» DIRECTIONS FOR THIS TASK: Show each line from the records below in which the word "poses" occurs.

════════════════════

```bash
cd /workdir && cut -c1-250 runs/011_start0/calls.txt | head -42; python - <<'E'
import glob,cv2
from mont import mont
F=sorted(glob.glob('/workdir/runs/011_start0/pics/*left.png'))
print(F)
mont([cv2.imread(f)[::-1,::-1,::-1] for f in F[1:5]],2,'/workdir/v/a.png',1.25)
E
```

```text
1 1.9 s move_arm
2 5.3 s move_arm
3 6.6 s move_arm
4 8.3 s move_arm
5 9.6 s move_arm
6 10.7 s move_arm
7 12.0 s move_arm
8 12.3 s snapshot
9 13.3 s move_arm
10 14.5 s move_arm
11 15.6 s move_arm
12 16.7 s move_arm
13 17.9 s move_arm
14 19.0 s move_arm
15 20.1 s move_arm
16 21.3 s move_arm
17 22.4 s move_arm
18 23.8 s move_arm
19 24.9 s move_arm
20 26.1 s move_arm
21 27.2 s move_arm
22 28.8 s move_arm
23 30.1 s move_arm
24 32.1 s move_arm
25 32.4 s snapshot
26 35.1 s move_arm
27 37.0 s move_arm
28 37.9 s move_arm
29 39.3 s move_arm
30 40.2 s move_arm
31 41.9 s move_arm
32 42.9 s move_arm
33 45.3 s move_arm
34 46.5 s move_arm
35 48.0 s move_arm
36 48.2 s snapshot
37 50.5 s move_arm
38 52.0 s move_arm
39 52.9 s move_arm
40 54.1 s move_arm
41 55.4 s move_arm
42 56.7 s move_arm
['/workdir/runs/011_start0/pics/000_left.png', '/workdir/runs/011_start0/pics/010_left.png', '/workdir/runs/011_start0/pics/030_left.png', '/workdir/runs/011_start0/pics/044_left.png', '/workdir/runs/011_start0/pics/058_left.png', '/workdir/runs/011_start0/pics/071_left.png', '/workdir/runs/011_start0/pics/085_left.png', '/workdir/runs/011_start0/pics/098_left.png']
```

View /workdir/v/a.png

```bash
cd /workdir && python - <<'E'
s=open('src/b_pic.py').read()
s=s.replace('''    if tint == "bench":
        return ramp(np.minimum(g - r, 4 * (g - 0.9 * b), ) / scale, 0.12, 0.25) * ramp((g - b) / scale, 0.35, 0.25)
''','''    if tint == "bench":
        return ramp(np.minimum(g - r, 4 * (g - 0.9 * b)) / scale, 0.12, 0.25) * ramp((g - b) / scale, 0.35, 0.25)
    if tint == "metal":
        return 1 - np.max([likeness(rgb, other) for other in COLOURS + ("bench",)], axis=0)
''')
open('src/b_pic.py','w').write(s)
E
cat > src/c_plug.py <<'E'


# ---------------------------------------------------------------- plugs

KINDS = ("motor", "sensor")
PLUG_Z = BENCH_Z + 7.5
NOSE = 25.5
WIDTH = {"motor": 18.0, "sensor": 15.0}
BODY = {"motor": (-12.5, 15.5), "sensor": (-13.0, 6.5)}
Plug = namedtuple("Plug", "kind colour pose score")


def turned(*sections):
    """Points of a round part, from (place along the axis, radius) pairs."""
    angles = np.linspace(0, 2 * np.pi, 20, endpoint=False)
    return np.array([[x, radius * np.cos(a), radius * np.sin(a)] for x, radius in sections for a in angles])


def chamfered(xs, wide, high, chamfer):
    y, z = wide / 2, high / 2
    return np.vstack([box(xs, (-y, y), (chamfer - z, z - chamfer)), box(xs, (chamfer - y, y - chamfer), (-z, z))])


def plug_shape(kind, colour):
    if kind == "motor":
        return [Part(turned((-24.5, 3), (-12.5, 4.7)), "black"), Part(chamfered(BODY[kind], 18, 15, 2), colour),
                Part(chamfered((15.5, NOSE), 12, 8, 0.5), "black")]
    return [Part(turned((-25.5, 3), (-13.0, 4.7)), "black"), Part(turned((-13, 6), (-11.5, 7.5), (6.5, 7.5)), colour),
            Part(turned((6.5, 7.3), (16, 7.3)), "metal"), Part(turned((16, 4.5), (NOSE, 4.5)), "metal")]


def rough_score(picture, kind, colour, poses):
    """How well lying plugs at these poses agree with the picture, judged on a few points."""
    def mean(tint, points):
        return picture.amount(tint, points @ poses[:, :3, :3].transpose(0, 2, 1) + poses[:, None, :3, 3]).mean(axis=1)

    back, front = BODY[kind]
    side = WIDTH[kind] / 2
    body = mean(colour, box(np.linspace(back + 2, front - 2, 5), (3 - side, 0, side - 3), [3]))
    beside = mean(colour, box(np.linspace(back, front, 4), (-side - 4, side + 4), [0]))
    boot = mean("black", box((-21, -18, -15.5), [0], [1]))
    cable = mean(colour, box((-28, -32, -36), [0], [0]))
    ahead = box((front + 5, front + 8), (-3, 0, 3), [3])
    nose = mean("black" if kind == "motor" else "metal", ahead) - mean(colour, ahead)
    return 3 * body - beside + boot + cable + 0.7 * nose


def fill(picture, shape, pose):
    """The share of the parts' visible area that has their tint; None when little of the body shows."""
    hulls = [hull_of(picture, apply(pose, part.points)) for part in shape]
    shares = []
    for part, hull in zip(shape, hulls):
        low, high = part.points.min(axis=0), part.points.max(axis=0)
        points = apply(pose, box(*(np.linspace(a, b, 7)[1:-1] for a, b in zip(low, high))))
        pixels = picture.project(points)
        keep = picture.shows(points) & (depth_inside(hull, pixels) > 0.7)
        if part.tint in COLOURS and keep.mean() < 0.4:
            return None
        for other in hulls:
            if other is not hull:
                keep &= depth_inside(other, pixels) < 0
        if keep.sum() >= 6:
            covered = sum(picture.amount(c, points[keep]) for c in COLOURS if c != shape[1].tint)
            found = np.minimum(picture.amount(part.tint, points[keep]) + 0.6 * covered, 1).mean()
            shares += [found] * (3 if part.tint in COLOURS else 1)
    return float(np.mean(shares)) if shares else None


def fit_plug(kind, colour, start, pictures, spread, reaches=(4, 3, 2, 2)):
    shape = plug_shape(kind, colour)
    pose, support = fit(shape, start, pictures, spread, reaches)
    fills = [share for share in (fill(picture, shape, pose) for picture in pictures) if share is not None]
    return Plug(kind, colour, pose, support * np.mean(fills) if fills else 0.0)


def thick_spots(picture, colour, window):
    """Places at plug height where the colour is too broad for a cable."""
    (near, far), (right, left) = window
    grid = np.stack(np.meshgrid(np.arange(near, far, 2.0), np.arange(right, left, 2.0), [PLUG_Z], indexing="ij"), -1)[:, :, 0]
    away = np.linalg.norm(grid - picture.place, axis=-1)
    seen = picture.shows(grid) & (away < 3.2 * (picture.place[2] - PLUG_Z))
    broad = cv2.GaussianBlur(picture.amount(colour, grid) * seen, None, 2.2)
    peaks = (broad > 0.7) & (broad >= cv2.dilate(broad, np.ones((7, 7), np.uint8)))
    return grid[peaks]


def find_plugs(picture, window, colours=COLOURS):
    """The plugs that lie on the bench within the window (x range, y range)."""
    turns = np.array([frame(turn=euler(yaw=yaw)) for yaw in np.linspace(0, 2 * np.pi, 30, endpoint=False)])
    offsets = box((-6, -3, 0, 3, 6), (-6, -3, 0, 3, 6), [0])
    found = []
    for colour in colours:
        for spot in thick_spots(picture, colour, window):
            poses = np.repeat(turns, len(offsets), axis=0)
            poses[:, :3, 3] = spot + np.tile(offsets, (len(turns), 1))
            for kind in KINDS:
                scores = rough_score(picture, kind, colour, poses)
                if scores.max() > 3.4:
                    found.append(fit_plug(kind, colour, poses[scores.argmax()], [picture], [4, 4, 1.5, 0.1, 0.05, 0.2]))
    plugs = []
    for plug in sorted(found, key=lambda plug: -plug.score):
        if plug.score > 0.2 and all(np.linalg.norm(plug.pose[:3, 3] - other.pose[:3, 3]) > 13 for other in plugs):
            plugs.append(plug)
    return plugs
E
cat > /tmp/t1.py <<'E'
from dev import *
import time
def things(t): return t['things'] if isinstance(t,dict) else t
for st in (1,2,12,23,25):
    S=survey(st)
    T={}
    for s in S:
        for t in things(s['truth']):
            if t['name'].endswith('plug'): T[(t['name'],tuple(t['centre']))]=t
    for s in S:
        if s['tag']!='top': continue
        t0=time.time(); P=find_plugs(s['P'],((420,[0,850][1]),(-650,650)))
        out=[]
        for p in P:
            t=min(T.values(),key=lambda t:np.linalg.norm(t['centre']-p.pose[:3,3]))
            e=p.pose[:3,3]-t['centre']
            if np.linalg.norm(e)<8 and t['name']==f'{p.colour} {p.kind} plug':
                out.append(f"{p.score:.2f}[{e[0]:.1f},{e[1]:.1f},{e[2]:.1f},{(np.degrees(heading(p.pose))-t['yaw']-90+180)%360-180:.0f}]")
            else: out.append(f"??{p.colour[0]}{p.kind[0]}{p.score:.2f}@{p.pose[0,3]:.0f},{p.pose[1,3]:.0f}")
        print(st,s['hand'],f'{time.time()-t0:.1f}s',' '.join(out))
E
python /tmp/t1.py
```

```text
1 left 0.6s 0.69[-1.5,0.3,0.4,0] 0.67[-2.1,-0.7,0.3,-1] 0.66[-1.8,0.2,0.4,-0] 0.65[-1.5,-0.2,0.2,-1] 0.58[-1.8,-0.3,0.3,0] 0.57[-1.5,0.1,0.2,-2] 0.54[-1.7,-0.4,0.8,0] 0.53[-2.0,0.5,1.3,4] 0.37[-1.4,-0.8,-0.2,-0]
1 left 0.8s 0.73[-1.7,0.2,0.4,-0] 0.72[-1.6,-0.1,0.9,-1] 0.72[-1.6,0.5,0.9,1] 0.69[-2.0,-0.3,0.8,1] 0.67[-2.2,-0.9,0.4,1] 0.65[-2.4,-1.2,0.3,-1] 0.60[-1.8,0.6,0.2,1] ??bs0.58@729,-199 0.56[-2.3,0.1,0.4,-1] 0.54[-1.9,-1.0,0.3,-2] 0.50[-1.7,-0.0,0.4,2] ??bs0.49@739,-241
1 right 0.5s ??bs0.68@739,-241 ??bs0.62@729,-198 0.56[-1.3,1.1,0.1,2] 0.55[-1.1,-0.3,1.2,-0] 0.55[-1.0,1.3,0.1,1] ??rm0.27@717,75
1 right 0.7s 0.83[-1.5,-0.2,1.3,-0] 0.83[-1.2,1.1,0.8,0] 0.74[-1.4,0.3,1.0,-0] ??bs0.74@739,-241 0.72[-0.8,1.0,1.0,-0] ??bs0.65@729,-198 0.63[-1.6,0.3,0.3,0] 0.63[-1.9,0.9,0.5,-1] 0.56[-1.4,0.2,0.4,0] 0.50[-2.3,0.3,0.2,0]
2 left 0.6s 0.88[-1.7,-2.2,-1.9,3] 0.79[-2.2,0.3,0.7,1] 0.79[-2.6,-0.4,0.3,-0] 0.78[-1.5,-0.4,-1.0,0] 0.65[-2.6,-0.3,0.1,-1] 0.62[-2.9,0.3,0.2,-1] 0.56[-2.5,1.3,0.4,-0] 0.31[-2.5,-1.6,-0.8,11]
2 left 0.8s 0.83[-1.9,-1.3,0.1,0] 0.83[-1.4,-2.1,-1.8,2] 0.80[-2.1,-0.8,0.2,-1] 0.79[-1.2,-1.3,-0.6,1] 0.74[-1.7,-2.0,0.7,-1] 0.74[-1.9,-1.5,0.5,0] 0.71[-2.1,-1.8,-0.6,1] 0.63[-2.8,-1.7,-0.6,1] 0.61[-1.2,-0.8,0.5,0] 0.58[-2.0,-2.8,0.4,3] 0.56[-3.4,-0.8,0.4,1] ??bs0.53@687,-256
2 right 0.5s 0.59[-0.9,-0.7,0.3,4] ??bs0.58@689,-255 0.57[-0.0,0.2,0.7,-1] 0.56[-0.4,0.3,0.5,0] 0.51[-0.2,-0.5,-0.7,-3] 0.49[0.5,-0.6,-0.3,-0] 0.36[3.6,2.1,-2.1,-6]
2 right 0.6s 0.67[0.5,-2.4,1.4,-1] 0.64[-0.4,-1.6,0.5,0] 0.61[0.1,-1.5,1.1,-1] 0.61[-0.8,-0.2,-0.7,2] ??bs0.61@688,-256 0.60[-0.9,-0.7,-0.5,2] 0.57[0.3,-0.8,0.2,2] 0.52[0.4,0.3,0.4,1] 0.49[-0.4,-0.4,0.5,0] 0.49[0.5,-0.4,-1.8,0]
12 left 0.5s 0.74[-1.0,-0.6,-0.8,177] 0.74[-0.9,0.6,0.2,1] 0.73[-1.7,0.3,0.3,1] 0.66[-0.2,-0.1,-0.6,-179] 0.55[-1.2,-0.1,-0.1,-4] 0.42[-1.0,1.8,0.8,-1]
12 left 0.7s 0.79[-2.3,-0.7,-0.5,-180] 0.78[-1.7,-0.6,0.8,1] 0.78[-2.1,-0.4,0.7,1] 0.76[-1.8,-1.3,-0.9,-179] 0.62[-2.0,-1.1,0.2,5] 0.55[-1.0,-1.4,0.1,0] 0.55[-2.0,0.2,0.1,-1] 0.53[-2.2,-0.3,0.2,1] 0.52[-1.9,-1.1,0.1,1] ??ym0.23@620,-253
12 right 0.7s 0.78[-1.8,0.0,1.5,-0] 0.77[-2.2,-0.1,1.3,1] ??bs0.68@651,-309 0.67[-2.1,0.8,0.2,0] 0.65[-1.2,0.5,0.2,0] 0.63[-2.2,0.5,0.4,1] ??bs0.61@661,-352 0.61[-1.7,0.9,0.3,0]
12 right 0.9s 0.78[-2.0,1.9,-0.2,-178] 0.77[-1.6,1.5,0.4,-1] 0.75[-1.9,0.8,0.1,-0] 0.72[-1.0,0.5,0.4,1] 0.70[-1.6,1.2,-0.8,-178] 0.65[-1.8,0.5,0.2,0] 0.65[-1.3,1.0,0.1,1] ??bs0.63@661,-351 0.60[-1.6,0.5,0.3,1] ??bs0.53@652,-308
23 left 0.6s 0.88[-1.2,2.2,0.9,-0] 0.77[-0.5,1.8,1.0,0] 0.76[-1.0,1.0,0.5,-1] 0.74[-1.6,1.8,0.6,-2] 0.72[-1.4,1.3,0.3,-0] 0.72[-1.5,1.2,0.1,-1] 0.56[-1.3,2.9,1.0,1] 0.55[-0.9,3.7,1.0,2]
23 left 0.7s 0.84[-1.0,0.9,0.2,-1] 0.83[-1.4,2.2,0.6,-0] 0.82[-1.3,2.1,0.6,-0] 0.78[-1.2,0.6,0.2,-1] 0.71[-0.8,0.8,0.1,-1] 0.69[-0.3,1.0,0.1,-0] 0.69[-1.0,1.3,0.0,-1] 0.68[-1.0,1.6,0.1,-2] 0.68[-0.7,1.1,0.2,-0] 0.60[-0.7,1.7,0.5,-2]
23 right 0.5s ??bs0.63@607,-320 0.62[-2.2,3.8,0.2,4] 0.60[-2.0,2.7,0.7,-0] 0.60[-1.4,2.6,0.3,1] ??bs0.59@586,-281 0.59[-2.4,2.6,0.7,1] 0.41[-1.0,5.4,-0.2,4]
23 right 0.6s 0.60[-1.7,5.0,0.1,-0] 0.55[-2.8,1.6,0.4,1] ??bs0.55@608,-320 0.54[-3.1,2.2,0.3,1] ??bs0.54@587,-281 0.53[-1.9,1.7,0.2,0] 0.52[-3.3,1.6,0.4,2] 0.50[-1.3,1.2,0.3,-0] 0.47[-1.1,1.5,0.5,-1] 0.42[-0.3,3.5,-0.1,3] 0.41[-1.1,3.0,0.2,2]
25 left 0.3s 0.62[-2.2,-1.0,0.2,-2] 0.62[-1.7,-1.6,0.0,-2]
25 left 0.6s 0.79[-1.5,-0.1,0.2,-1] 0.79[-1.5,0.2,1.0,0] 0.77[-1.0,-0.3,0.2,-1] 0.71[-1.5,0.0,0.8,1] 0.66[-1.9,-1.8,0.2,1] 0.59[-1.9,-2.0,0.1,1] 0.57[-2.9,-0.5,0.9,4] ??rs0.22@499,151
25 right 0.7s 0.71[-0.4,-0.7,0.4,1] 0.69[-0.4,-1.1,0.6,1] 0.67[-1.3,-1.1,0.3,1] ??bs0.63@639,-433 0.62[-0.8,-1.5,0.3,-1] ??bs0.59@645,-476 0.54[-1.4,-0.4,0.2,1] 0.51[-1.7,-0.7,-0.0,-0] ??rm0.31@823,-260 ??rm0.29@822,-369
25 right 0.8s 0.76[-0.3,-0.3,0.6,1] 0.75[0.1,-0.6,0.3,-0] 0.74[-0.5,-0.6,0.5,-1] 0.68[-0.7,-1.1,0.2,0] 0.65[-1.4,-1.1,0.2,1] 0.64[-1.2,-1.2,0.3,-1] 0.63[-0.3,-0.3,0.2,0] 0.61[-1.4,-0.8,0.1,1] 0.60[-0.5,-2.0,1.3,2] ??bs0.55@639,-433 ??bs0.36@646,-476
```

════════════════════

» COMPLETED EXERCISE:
def rough_score(picture, kind, colour, poses):
    """How well lying plugs at these poses agree with the picture, judged on a few points."""
        return picture.amount(tint, points @ poses[:, :3, :3].transpose(0, 2, 1) + poses[:, None, :3, 3]).mean(axis=1)
            poses = np.repeat(turns, len(offsets), axis=0)
            poses[:, :3, 3] = spot + np.tile(offsets, (len(turns), 1))
                scores = rough_score(picture, kind, colour, poses)
                    found.append(fit_plug(kind, colour, poses[scores.argmax()], [picture], [4, 4, 1.5, 0.1, 0.05, 0.2]))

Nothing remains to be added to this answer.